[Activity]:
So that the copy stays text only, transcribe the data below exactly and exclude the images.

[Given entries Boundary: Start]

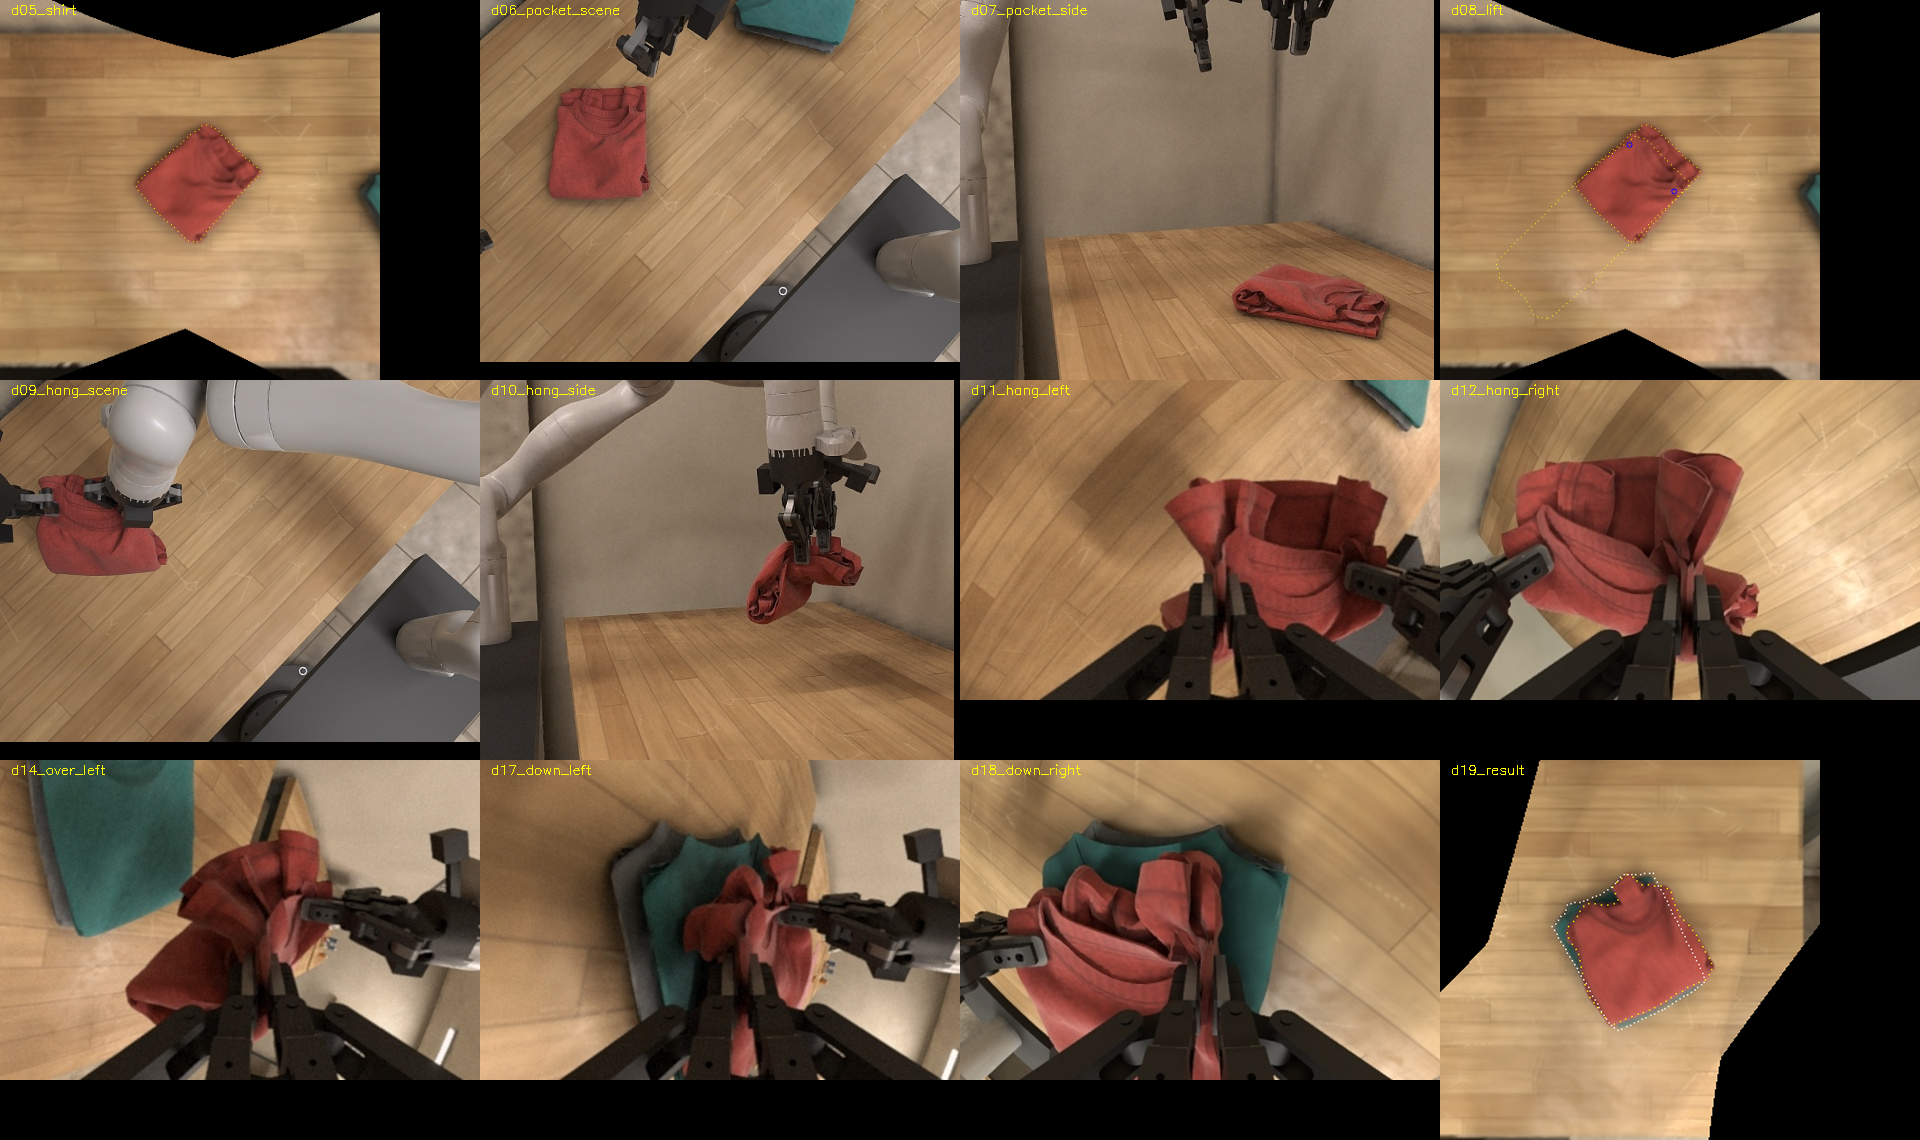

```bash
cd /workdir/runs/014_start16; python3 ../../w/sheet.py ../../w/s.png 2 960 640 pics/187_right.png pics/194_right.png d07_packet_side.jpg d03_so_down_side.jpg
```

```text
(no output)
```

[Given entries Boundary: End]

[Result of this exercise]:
```bash
cd /workdir/runs/014_start16; python3 ../../w/sheet.py ../../w/s.png 2 960 640 pics/187_right.png pics/194_right.png d07_packet_side.jpg d03_so_down_side.jpg
```

```text
(no output)
```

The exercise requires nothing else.